Beef meatballs with zesty cranberry cocktail sauce
- 1 pound 80/20 ground beef
- 1/3 medium onion, finely diced
- 1 large egg, lightly beaten
- 1/4 cup whole milk
- 1/2 teaspoon salt
- 1/2 teaspoon ground black pepper
- 1/2 cup dry bread crumbs
- 1-1/2 teaspoons Worcestershire sauce
- 2 scallions, green part only sliced (for garnish)
- 1 can (12 ounces) jellied cranberry sauce
- 1 jar (12 ounces) chili sauce
- 1 jar (10.5 ounces) red pepper jelly
- 2 tablespoons brown sugar
- 1 teaspoons lemon juice
- Preheat oven to 325F.
- Line baking tray with parchment paper.
- Arrange wire rack on top of baking tray.
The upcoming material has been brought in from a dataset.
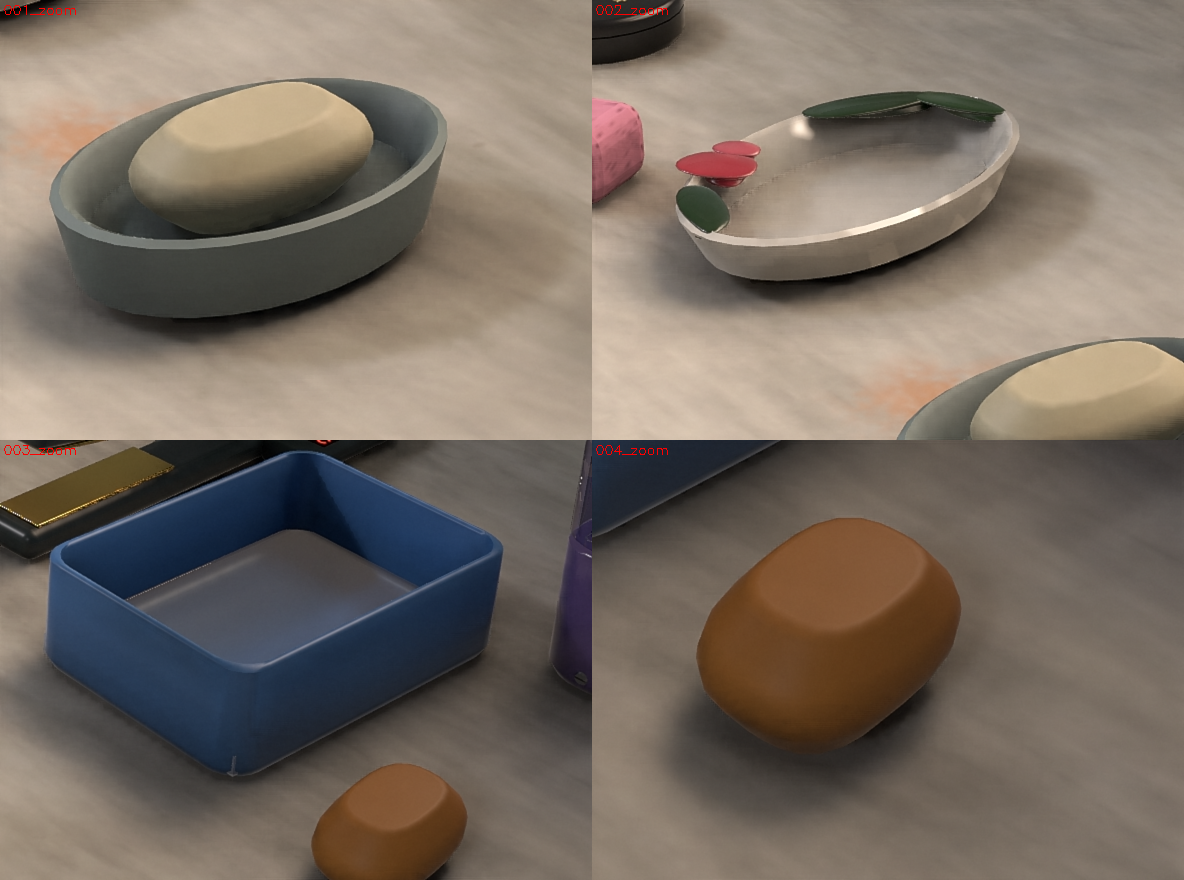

- Spray wire rack with cooking spray.
- In large bowl, mix ground beef, onion, egg, milk, salt, pepper, bread crumbs and Worcestershire sauce with your hands until well combined.
- Roll into firm, tablespoon-sized balls.
- Place meatballs on wire rack-lined baking sheet.
- Bake until meatballs are cooked through, about 20 minutes.
- In medium bowl, mix cranberry sauce, chili sauce, red pepper jelly, brown sugar and lemon juice. Blend well.
- Once meatballs are cooked, place in slow-cooker on low setting.
- Add sauce and blend well.
- Cook until heated (about 30–45 minutes).
- Garnish with sliced scallions.
Note: Meatballs can sit in slow-cooker on warm setting for several hours.